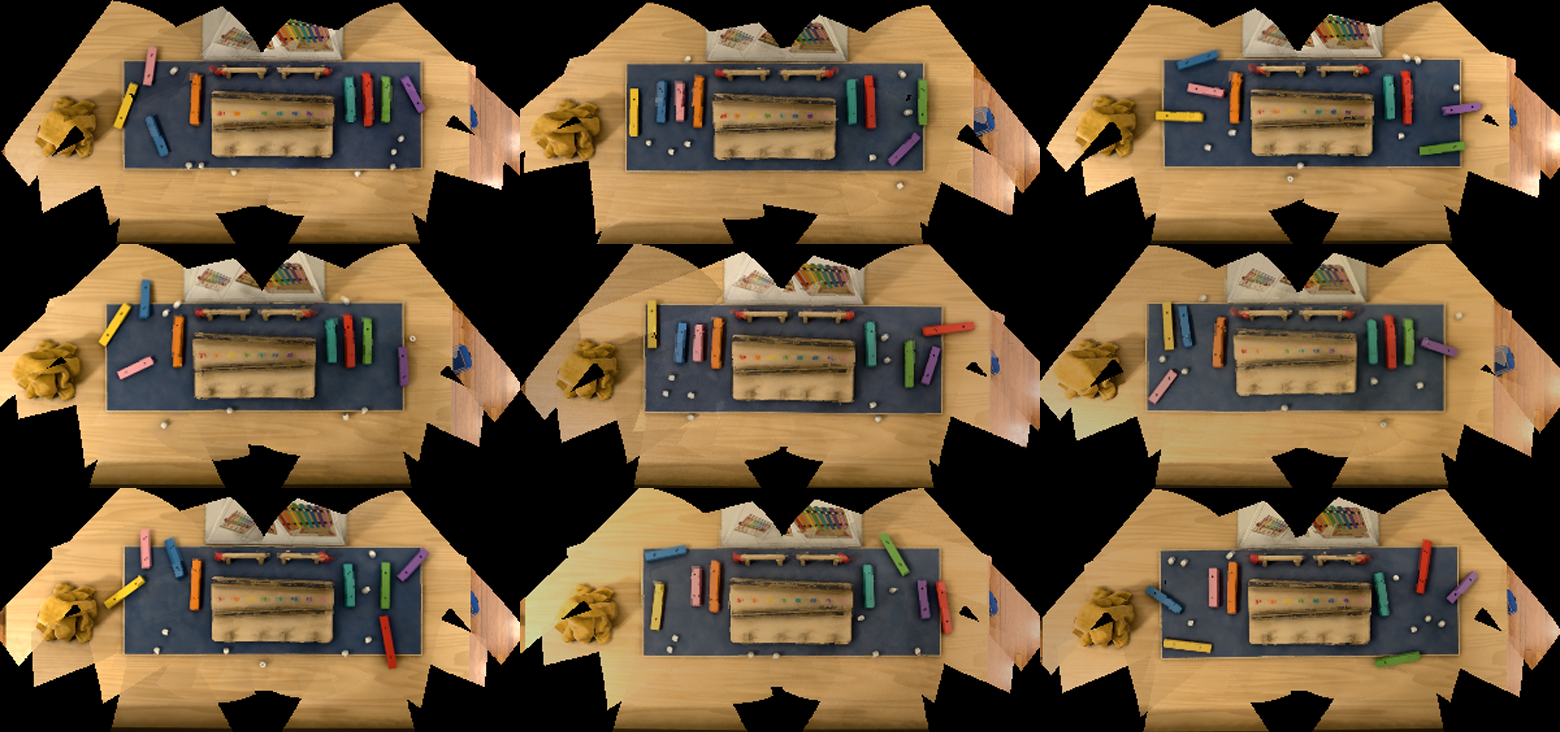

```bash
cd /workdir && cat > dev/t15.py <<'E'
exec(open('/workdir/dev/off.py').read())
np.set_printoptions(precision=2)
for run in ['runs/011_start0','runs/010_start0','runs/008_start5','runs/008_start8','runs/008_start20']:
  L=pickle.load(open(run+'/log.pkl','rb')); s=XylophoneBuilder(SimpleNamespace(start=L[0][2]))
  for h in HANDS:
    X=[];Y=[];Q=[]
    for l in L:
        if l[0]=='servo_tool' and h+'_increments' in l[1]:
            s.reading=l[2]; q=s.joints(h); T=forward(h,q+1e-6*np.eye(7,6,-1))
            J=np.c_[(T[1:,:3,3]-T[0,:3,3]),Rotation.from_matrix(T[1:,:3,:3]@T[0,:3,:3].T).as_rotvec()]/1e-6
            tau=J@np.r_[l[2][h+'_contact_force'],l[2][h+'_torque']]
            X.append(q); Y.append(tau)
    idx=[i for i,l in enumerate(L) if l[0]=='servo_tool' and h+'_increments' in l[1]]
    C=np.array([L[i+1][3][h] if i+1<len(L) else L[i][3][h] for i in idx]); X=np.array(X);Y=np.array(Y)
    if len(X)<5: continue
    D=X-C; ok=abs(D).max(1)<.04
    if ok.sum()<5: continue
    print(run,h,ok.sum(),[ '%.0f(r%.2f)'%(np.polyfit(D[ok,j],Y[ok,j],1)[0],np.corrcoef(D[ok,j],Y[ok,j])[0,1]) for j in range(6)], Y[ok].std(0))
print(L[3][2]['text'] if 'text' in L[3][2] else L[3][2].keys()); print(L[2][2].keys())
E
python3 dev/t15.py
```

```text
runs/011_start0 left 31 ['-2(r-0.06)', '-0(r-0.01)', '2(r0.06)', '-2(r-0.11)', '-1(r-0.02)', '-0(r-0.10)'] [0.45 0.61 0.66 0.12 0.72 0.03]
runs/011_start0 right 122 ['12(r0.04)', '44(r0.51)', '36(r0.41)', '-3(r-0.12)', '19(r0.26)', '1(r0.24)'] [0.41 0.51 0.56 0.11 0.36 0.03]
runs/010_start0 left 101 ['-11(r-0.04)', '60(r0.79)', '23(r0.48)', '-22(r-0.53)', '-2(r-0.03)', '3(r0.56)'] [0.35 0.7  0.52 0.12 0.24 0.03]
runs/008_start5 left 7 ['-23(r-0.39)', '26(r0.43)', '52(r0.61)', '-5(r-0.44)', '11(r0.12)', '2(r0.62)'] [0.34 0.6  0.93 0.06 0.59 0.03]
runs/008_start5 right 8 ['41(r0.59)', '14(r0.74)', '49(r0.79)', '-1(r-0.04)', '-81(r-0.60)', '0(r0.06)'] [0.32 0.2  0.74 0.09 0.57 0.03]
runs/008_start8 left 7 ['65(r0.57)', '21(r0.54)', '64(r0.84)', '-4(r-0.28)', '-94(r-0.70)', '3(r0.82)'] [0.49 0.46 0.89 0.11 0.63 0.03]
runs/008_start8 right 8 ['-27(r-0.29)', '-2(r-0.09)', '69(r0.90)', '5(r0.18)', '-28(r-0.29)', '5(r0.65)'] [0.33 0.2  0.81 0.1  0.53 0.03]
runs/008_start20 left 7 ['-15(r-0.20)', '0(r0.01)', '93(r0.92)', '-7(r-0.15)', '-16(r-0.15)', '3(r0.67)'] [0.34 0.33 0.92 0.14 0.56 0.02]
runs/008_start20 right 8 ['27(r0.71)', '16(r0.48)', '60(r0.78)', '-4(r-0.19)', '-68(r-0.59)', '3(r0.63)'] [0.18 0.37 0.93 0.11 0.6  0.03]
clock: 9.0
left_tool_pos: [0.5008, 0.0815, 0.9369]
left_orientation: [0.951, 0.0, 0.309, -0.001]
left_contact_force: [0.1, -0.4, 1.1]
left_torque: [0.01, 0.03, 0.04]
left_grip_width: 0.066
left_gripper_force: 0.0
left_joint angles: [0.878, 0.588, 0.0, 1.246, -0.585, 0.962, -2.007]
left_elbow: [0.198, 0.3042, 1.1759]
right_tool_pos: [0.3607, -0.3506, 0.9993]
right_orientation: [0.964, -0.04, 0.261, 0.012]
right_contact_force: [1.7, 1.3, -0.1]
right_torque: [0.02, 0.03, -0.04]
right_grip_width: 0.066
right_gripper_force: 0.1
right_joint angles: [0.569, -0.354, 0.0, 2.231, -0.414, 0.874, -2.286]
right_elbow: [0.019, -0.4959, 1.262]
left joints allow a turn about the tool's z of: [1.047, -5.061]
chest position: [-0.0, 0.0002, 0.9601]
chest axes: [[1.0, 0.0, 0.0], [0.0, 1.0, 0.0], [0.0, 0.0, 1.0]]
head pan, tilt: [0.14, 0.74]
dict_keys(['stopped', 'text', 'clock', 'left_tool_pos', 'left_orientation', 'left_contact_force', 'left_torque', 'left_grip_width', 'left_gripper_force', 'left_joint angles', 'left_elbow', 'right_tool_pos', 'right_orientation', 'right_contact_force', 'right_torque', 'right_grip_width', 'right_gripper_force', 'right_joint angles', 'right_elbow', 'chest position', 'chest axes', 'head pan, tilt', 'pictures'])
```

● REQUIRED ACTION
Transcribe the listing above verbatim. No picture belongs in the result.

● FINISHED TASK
```bash
cd /workdir && cat > dev/t15.py <<'E'
exec(open('/workdir/dev/off.py').read())
np.set_printoptions(precision=2)
for run in ['runs/011_start0','runs/010_start0','runs/008_start5','runs/008_start8','runs/008_start20']:
  L=pickle.load(open(run+'/log.pkl','rb')); s=XylophoneBuilder(SimpleNamespace(start=L[0][2]))
  for h in HANDS:
    X=[];Y=[];Q=[]
    for l in L:
        if l[0]=='servo_tool' and h+'_increments' in l[1]:
            s.reading=l[2]; q=s.joints(h); T=forward(h,q+1e-6*np.eye(7,6,-1))
            J=np.c_[(T[1:,:3,3]-T[0,:3,3]),Rotation.from_matrix(T[1:,:3,:3]@T[0,:3,:3].T).as_rotvec()]/1e-6
            tau=J@np.r_[l[2][h+'_contact_force'],l[2][h+'_torque']]
            X.append(q); Y.append(tau)
    idx=[i for i,l in enumerate(L) if l[0]=='servo_tool' and h+'_increments' in l[1]]
    C=np.array([L[i+1][3][h] if i+1<len(L) else L[i][3][h] for i in idx]); X=np.array(X);Y=np.array(Y)
    if len(X)<5: continue
    D=X-C; ok=abs(D).max(1)<.04
    if ok.sum()<5: continue
    print(run,h,ok.sum(),[ '%.0f(r%.2f)'%(np.polyfit(D[ok,j],Y[ok,j],1)[0],np.corrcoef(D[ok,j],Y[ok,j])[0,1]) for j in range(6)], Y[ok].std(0))
print(L[3][2]['text'] if 'text' in L[3][2] else L[3][2].keys()); print(L[2][2].keys())
E
python3 dev/t15.py
```

```text
runs/011_start0 left 31 ['-2(r-0.06)', '-0(r-0.01)', '2(r0.06)', '-2(r-0.11)', '-1(r-0.02)', '-0(r-0.10)'] [0.45 0.61 0.66 0.12 0.72 0.03]
runs/011_start0 right 122 ['12(r0.04)', '44(r0.51)', '36(r0.41)', '-3(r-0.12)', '19(r0.26)', '1(r0.24)'] [0.41 0.51 0.56 0.11 0.36 0.03]
runs/010_start0 left 101 ['-11(r-0.04)', '60(r0.79)', '23(r0.48)', '-22(r-0.53)', '-2(r-0.03)', '3(r0.56)'] [0.35 0.7  0.52 0.12 0.24 0.03]
runs/008_start5 left 7 ['-23(r-0.39)', '26(r0.43)', '52(r0.61)', '-5(r-0.44)', '11(r0.12)', '2(r0.62)'] [0.34 0.6  0.93 0.06 0.59 0.03]
runs/008_start5 right 8 ['41(r0.59)', '14(r0.74)', '49(r0.79)', '-1(r-0.04)', '-81(r-0.60)', '0(r0.06)'] [0.32 0.2  0.74 0.09 0.57 0.03]
runs/008_start8 left 7 ['65(r0.57)', '21(r0.54)', '64(r0.84)', '-4(r-0.28)', '-94(r-0.70)', '3(r0.82)'] [0.49 0.46 0.89 0.11 0.63 0.03]
runs/008_start8 right 8 ['-27(r-0.29)', '-2(r-0.09)', '69(r0.90)', '5(r0.18)', '-28(r-0.29)', '5(r0.65)'] [0.33 0.2  0.81 0.1  0.53 0.03]
runs/008_start20 left 7 ['-15(r-0.20)', '0(r0.01)', '93(r0.92)', '-7(r-0.15)', '-16(r-0.15)', '3(r0.67)'] [0.34 0.33 0.92 0.14 0.56 0.02]
runs/008_start20 right 8 ['27(r0.71)', '16(r0.48)', '60(r0.78)', '-4(r-0.19)', '-68(r-0.59)', '3(r0.63)'] [0.18 0.37 0.93 0.11 0.6  0.03]
clock: 9.0
left_tool_pos: [0.5008, 0.0815, 0.9369]
left_orientation: [0.951, 0.0, 0.309, -0.001]
left_contact_force: [0.1, -0.4, 1.1]
left_torque: [0.01, 0.03, 0.04]
left_grip_width: 0.066
left_gripper_force: 0.0
left_joint angles: [0.878, 0.588, 0.0, 1.246, -0.585, 0.962, -2.007]
left_elbow: [0.198, 0.3042, 1.1759]
right_tool_pos: [0.3607, -0.3506, 0.9993]
right_orientation: [0.964, -0.04, 0.261, 0.012]
right_contact_force: [1.7, 1.3, -0.1]
right_torque: [0.02, 0.03, -0.04]
right_grip_width: 0.066
right_gripper_force: 0.1
right_joint angles: [0.569, -0.354, 0.0, 2.231, -0.414, 0.874, -2.286]
right_elbow: [0.019, -0.4959, 1.262]
left joints allow a turn about the tool's z of: [1.047, -5.061]
chest position: [-0.0, 0.0002, 0.9601]
chest axes: [[1.0, 0.0, 0.0], [0.0, 1.0, 0.0], [0.0, 0.0, 1.0]]
head pan, tilt: [0.14, 0.74]
dict_keys(['stopped', 'text', 'clock', 'left_tool_pos', 'left_orientation', 'left_contact_force', 'left_torque', 'left_grip_width', 'left_gripper_force', 'left_joint angles', 'left_elbow', 'right_tool_pos', 'right_orientation', 'right_contact_force', 'right_torque', 'right_grip_width', 'right_gripper_force', 'right_joint angles', 'right_elbow', 'chest position', 'chest axes', 'head pan, tilt', 'pictures'])
```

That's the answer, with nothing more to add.